Functional and structural characterization of a serine protease from Bacillus toyonensis co-expressed with short peptides from late embryogenesis abundant (LEA) proteins

The increasing demand for high-performance proteases in industrial applications necessitates strategies to enhance enzyme yield, stability, and functional robustness under extreme conditions. This study investigates a serine protease from Bacillus toyonensis , isolated from fermented kitchen waste, and its co-expression with short peptides derived from late embryogenesis abundant (LEA) proteins, LEA-I, and LEA-K. The protease gene was cloned into a pRSFDuet-1 vector and expressed in Escherichia coli BL21(DE3), followed by purification using immobilized metal affinity chromatography. Co-expression with LEA peptides significantly enhanced protease production and stability, with ProLEA-K achieving the highest purification fold (1,638.00) and specific activity (16.38 U/mg) compared to 0.01 U/mg in the crude extract. Functionally, ProLEA-K exhibited a 2.5-fold increase in activity at 60°C and retained substantial activity up to 70°C, whereas the protease expressed alone (ProWL) declined sharply at elevated temperatures and maintained high activity across a broad pH range spanning acidic to alkaline conditions, a rare feature for acidic serine proteases. Evaluation under detergent-containing conditions revealed a differential response, whereby detergents enhanced the activity of ProWL but reduced the activity of LEA-co-expressed variants, indicating a context-dependent effect of LEA peptides on enzyme performance. In silico analysis supported these experimental findings. Multiple sequence alignment revealed strong conservation of the catalytic triad (Asp171, His203, and Ser225) and an amino acid profile consistent with secreted bacterial enzymes.

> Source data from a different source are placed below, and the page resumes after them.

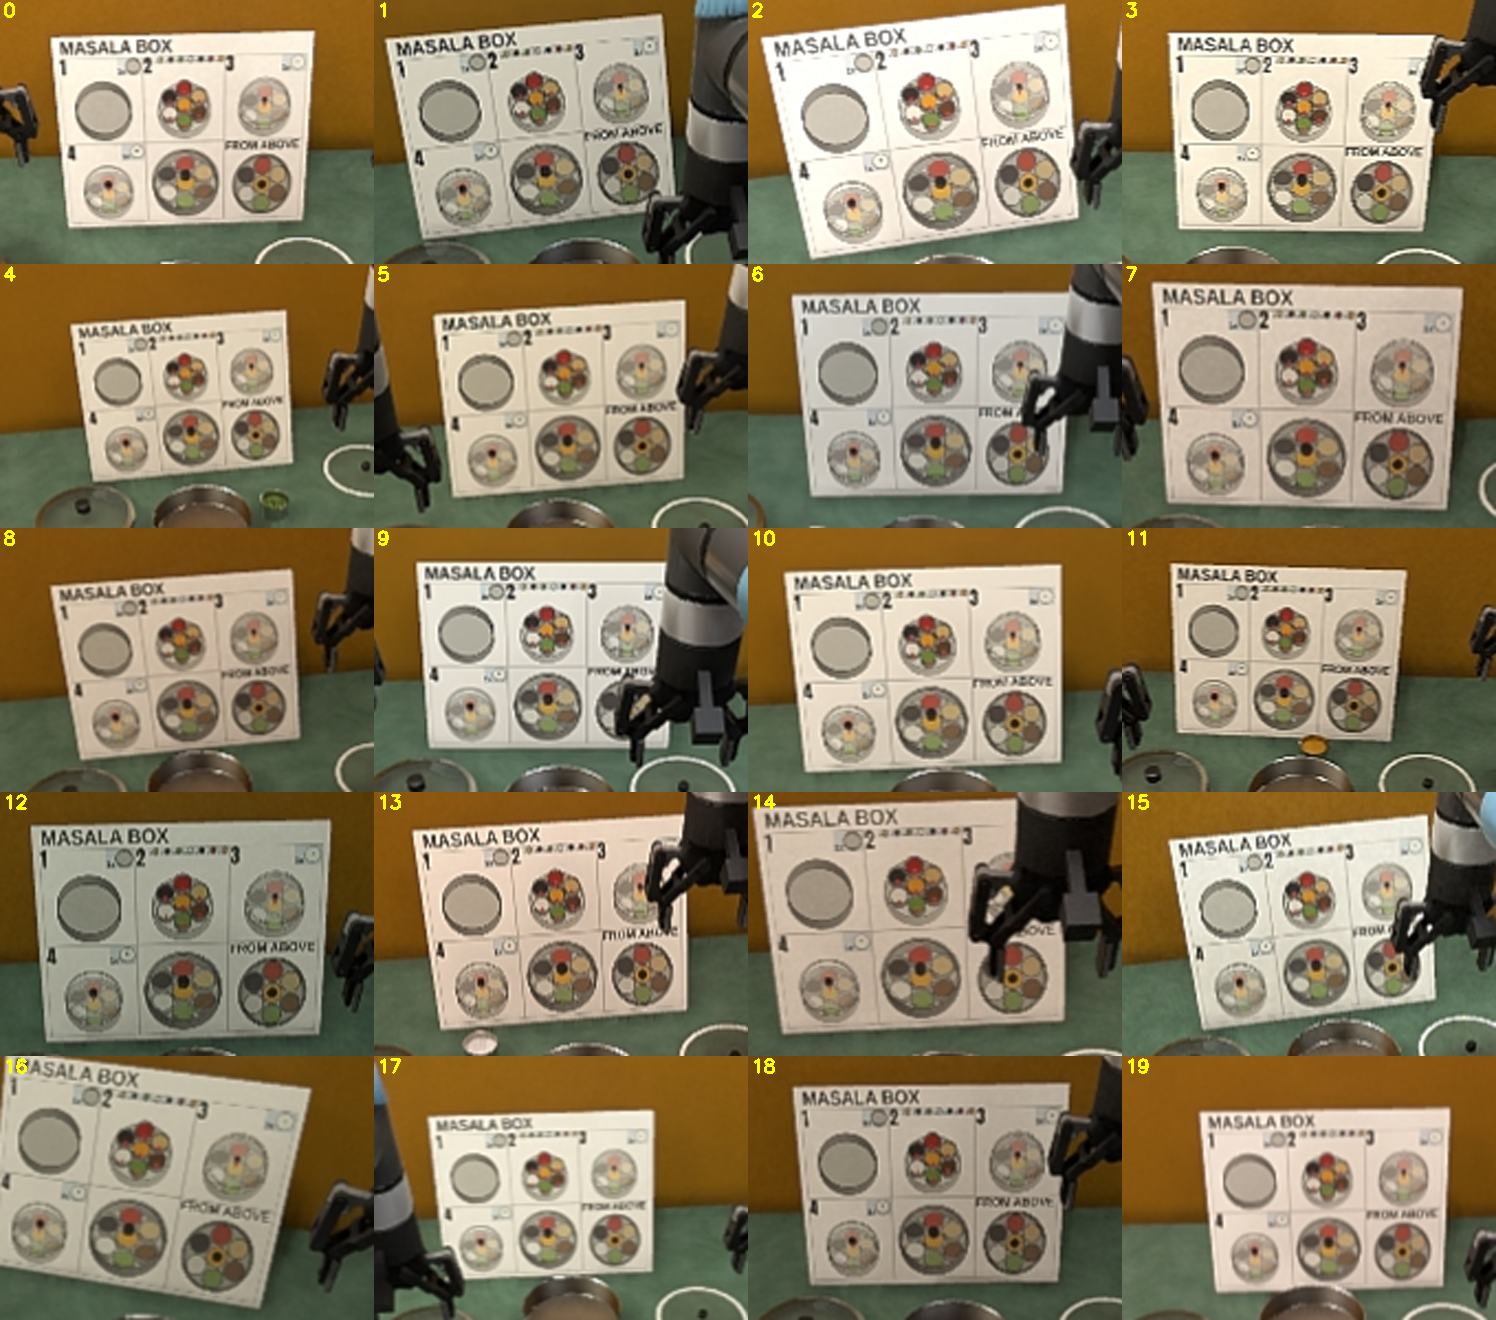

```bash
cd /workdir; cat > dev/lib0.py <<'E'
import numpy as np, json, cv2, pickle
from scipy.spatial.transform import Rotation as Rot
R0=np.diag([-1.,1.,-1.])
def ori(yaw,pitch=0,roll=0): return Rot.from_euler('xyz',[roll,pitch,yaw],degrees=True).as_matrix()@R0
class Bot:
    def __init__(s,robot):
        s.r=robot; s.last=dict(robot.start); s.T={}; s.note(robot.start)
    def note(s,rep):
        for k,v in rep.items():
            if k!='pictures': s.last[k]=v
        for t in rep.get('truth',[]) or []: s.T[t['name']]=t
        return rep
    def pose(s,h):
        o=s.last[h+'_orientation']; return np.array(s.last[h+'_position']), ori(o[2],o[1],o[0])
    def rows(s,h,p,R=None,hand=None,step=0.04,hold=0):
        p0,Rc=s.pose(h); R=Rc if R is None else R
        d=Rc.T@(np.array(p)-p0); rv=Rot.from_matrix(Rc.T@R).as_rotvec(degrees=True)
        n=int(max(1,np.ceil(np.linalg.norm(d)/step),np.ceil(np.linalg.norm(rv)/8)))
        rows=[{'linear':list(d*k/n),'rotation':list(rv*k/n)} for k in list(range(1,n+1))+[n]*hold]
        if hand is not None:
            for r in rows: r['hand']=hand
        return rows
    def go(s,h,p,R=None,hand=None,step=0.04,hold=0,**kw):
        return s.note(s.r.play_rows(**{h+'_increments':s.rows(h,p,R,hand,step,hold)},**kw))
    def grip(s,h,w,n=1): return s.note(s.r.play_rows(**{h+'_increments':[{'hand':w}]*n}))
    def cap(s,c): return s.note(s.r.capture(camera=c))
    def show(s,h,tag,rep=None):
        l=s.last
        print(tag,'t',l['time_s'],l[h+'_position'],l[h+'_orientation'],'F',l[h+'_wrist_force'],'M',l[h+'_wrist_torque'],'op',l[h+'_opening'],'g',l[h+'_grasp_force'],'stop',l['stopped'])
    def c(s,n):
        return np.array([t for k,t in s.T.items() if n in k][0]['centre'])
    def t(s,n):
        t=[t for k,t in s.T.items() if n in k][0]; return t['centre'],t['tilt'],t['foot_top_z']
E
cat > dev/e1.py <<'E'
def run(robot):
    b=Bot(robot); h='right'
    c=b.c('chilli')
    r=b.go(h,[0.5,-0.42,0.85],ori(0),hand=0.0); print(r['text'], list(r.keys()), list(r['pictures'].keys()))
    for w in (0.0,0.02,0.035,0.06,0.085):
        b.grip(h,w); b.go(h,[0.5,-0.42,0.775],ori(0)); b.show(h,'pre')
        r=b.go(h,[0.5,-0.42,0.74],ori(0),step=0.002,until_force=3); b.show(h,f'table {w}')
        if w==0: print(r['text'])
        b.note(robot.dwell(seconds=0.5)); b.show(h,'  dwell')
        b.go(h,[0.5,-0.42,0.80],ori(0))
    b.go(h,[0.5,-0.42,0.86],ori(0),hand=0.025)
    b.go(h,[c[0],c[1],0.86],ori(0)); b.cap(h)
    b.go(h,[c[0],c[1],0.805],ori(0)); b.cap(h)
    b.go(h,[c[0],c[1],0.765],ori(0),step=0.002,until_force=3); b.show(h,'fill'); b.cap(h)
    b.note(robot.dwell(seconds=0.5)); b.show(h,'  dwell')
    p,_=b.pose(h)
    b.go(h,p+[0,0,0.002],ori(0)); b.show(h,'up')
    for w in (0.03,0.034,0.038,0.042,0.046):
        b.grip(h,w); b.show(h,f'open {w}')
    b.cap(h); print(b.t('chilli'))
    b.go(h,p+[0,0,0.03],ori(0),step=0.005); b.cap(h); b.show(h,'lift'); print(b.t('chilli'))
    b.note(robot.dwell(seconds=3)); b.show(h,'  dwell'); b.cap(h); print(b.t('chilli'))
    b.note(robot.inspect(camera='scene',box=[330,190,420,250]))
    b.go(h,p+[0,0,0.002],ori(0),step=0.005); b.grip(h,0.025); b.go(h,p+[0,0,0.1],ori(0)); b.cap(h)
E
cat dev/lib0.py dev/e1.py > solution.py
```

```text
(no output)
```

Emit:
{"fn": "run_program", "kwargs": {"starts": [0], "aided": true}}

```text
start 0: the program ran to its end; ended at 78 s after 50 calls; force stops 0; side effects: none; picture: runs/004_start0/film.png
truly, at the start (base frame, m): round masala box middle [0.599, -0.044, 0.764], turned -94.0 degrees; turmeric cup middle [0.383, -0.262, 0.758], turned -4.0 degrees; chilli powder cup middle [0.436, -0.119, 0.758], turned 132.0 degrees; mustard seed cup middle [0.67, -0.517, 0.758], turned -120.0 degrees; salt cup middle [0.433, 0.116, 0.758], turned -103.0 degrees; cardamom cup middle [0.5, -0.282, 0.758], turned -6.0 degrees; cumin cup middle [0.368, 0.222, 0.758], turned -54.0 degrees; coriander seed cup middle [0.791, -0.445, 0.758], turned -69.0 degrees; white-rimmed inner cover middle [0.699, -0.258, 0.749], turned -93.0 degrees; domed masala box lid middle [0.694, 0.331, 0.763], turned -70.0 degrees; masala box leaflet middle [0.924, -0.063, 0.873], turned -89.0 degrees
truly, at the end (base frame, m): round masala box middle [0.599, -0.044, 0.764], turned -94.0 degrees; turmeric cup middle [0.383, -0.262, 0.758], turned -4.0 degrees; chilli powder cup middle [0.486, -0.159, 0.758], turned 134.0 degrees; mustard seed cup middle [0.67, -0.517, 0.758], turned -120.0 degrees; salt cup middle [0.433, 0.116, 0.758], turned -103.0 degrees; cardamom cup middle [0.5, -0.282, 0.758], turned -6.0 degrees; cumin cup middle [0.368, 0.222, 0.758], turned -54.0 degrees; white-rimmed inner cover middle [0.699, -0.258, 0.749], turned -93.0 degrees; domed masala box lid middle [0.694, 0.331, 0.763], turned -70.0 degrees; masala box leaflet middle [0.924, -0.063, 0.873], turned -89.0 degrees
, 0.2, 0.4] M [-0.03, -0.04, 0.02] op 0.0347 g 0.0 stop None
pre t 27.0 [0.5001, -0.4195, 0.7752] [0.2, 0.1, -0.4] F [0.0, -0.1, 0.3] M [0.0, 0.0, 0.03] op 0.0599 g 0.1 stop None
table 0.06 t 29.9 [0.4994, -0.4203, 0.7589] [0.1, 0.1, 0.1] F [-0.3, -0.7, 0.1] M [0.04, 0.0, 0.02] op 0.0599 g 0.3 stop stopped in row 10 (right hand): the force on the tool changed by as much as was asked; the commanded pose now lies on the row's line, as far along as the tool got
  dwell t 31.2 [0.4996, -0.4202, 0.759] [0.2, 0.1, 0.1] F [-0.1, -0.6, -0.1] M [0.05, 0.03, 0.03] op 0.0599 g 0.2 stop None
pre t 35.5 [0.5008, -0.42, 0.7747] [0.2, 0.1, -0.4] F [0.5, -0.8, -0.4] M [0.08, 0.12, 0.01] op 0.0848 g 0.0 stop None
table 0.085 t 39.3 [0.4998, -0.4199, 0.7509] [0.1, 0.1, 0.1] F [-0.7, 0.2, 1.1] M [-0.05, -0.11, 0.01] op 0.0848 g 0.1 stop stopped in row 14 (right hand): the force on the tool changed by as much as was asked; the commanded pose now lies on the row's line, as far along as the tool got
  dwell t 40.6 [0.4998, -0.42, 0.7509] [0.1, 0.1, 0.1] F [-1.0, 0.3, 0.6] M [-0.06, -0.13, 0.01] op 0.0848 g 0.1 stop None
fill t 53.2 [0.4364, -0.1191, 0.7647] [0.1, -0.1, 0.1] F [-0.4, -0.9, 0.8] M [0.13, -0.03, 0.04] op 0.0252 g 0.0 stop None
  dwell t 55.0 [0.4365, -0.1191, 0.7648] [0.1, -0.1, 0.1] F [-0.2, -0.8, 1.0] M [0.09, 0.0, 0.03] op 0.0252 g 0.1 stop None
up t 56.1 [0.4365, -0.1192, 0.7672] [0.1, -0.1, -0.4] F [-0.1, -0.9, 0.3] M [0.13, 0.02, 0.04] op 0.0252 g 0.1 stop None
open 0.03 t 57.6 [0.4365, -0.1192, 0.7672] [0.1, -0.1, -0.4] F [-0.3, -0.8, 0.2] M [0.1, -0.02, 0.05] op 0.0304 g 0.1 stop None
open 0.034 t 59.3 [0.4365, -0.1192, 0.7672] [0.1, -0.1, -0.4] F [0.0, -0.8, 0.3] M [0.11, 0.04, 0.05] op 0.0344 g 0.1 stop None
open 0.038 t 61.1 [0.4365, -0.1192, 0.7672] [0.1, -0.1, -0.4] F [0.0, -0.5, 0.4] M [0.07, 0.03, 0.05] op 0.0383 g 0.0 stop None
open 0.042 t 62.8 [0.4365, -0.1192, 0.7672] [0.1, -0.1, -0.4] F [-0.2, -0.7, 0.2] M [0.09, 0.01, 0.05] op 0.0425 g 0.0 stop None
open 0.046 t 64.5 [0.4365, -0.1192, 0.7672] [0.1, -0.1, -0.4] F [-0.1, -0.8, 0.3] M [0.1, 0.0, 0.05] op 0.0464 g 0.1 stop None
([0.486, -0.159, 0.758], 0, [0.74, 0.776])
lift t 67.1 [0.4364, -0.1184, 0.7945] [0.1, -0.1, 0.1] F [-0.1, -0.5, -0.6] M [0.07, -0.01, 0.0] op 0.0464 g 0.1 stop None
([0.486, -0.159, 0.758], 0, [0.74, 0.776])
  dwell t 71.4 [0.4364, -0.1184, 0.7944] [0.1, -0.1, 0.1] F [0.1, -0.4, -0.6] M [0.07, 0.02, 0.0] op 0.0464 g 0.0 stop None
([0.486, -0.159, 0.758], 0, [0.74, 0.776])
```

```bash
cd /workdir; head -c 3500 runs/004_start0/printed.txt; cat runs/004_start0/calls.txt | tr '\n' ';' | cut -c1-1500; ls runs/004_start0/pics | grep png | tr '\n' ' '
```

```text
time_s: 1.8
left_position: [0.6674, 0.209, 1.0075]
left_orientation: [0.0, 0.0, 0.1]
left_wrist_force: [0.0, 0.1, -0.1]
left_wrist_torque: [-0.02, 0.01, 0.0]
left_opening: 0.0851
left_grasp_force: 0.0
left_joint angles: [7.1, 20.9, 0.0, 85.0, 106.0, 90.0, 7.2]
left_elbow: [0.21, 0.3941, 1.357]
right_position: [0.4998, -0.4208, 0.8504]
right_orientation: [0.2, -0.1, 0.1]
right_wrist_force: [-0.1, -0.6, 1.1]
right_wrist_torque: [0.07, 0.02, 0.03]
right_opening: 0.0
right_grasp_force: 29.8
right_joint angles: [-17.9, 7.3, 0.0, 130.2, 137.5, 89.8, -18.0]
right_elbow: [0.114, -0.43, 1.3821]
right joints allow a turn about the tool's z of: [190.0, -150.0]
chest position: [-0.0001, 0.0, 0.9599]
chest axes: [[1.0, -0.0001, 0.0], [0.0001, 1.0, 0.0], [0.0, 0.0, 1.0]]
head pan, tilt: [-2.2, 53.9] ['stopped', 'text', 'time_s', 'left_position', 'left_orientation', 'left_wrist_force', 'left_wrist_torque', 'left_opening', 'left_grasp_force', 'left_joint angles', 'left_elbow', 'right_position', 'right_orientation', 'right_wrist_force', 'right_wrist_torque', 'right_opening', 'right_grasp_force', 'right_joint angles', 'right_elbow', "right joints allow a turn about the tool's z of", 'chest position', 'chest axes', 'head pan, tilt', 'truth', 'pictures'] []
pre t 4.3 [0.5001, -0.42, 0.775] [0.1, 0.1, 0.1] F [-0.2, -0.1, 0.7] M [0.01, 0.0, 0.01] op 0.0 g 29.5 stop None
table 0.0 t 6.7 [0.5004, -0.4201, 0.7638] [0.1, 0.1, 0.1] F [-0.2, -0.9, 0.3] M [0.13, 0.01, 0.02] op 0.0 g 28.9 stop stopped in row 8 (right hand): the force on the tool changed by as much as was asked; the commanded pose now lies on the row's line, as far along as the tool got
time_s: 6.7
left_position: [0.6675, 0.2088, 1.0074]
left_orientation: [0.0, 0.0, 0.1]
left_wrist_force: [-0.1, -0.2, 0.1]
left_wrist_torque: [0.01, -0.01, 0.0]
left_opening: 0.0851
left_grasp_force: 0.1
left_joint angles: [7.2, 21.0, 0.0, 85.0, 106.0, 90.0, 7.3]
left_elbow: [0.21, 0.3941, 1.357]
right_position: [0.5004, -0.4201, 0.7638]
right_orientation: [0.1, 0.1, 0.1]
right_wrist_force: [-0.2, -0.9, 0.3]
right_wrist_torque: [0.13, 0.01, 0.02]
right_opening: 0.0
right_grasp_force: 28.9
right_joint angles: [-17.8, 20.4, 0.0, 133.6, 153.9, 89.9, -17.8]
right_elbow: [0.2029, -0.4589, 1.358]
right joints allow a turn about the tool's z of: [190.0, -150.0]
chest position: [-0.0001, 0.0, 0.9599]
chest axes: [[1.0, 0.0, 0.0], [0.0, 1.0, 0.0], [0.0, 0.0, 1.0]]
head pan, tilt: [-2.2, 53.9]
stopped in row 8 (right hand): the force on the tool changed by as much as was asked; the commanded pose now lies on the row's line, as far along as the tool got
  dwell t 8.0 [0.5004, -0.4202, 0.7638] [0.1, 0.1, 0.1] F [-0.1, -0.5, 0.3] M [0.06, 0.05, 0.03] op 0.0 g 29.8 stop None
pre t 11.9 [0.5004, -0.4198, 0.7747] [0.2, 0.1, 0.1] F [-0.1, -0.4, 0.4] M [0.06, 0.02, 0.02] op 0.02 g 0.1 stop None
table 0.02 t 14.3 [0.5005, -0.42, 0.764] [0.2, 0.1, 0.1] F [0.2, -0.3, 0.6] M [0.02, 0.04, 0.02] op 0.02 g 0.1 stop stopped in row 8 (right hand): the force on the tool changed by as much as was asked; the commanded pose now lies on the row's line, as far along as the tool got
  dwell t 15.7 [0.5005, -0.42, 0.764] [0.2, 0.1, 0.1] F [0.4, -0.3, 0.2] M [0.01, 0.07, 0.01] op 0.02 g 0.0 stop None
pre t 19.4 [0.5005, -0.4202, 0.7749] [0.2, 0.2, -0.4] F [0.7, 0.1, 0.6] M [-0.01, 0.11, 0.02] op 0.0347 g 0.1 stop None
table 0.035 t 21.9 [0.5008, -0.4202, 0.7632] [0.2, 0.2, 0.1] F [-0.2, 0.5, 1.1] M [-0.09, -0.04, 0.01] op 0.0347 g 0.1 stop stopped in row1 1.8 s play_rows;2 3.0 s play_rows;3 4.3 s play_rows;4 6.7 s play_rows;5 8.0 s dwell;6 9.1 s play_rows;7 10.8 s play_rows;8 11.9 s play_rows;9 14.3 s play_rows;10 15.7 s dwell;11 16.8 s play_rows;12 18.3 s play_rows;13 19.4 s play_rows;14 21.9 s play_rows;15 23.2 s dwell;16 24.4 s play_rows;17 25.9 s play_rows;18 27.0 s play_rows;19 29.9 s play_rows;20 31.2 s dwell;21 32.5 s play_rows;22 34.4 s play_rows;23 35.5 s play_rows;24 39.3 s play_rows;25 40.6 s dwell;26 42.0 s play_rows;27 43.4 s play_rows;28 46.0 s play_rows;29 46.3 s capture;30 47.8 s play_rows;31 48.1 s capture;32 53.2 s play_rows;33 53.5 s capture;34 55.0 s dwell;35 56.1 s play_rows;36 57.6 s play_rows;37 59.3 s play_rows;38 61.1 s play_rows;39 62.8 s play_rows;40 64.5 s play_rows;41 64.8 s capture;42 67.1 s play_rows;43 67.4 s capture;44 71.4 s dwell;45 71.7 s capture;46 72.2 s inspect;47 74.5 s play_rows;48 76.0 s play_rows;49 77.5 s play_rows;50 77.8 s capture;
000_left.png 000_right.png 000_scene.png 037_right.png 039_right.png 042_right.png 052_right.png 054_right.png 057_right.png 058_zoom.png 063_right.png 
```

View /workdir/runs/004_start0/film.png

Structural modeling confirmed stable folding, and molecular docking with azocasein indicated stronger substrate binding in LEA-containing variants (−6.9 kcal/mol for ProLEA-K vs −5.8 kcal/mol for ProWL). These results identify LEA peptides, particularly LEA-K, as effective molecular stabilizers, improving both the yield and functional robustness of industrial proteases.

IMPORTANCE

This work highlights a simple and effective approach to improve industrial proteases using short late embryogenesis abundant peptides as natural stabilizers. The method enhanced yield, thermal stability, and pH adaptability across acidic and alkaline conditions without genetic redesign of the protease itself, offering a broadly applicable and economical strategy for enzyme improvement.